Milton Friedman Manuscript on J.M. Keynes’ The General Theory.

"The General Theory is a great book, at once more naïve and more profound than the ‘Keynesian economics’ ... I believe that Keynes’s theory is the right kind of theory": One Page Manuscript by Milton Friedman on J.M. Keynes' The General Theory

Milton Friedman Manuscript on J.M. Keynes’ The General Theory.

FRIEDMAN, Milton.

Item Number: 5092

One page signed manuscript from Nobel Prize-winning economist Milton Friedman discussing Keynes’ The General Theory. In it he writes, a page of manuscript in Friedman’s hand, written in 1971 in reply ‘to criticisms of my work from a so-called Keynesian point of view’, Friedman writes “One reward from writing this reply has been the necessity of rereading earlier work, in particular [Keynes’s] . . . General Theory.

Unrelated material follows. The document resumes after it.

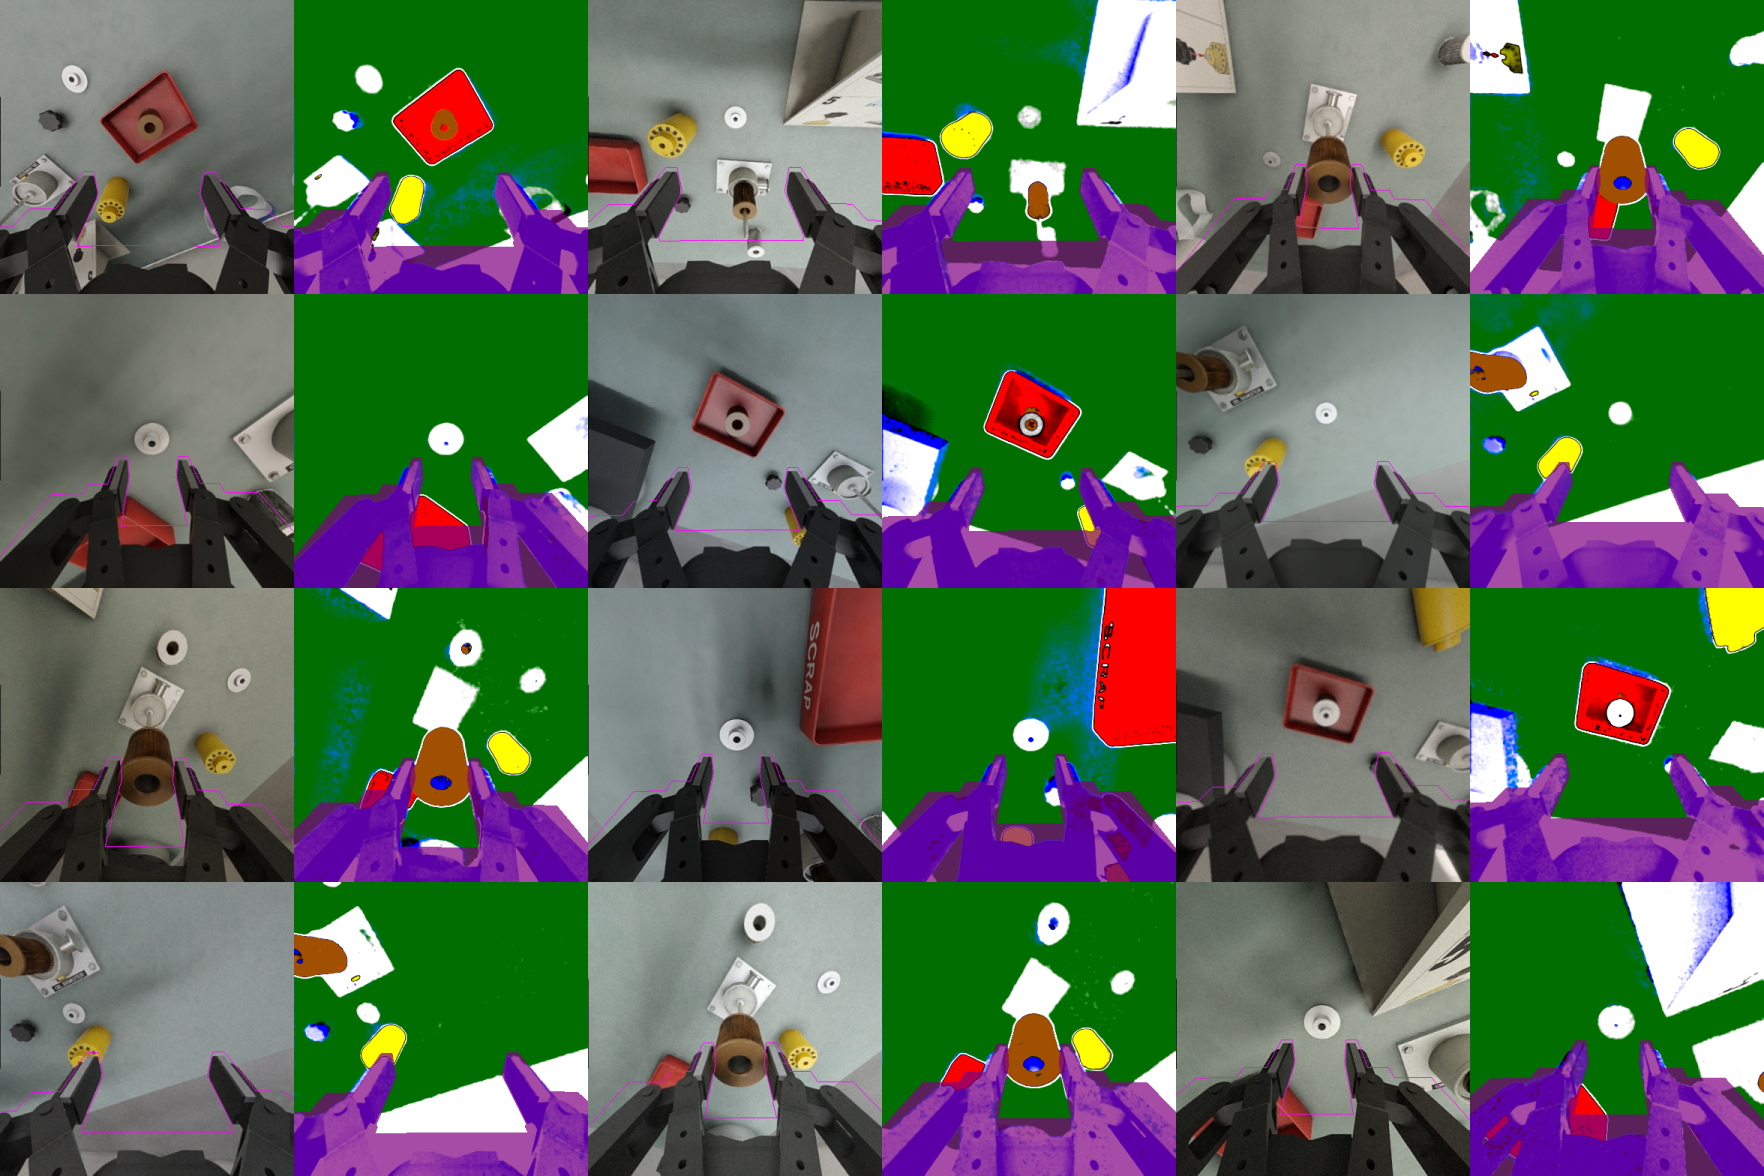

The General Theory is a great book, at once more naive and more profound than the ‘Keynesian economics’ that Leijonhufvud contrasts with the ‘economics of Keynes.’…“I believe that Keynes’s theory is the right kind of theory in its simplicity, its concentration on a few key magnitudes, its potential fruitfulness. I have been led to reject it, not on these grounds, but because I believe that it has been contradicted by evidence: its predictions have not been confirmed by experience. This failure suggests that it has not isolated what are ‘really’ the key factors in short-run economic change. “The General Theory is profound in the wide range of problems to which Keynes applies his hypothesis, in the interpretations of the operation of modern economies and, particularly, of capital markets that are strewn throughout the book…” A few lines crossed out, signed by Milton Friedman. Matted and framed. An important and unique document linking Friedman and Keynes, two of the greatest economist’s of the twentieth century, with the former’s critique of the latter’s magnum opus The General Theory.